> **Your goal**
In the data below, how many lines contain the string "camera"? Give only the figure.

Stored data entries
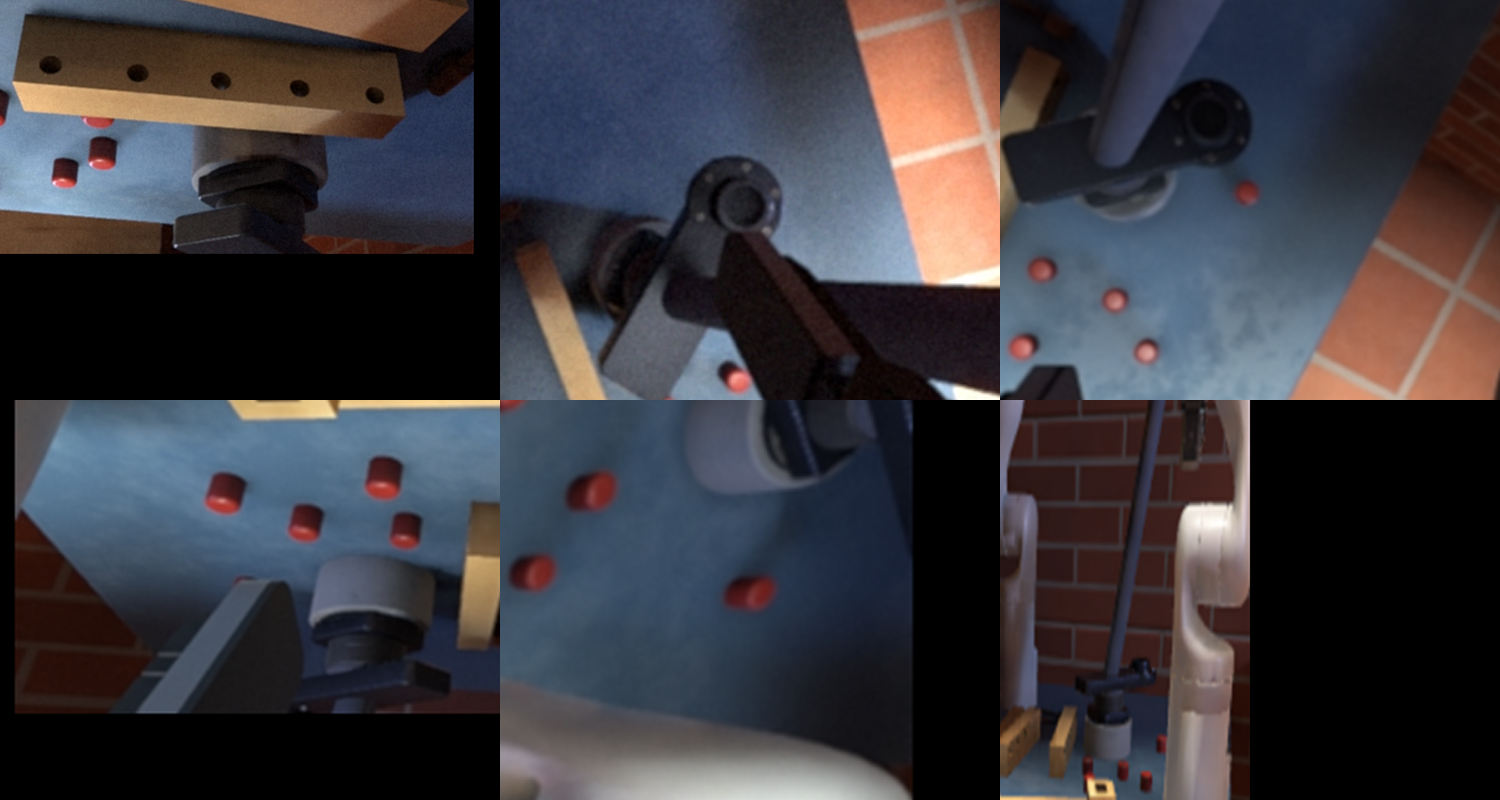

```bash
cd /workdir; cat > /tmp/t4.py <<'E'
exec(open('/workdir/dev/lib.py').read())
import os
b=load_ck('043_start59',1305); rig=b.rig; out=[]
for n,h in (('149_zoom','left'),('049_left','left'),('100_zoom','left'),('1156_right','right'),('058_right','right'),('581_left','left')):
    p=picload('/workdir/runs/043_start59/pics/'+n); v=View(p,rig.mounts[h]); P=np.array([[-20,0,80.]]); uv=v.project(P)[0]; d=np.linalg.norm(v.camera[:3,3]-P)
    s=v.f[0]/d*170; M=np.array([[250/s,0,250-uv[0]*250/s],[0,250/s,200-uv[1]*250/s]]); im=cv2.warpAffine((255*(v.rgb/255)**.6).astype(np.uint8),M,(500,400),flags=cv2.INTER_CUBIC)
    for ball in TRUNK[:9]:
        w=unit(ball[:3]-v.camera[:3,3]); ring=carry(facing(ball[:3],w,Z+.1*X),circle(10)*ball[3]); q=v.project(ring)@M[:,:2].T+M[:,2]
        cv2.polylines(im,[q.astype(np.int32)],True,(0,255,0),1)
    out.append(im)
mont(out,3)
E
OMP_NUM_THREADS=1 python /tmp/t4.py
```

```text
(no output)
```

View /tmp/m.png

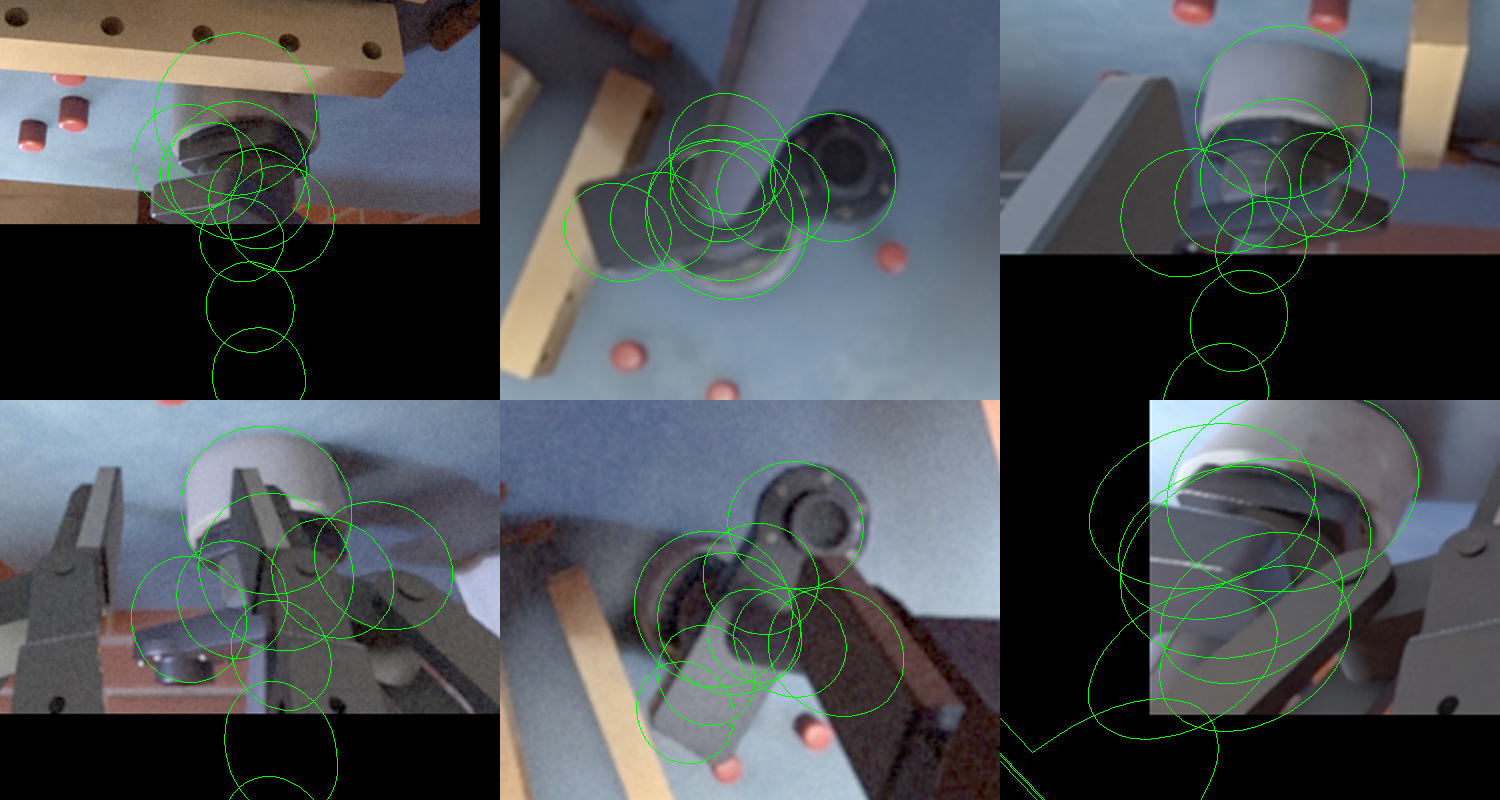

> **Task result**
2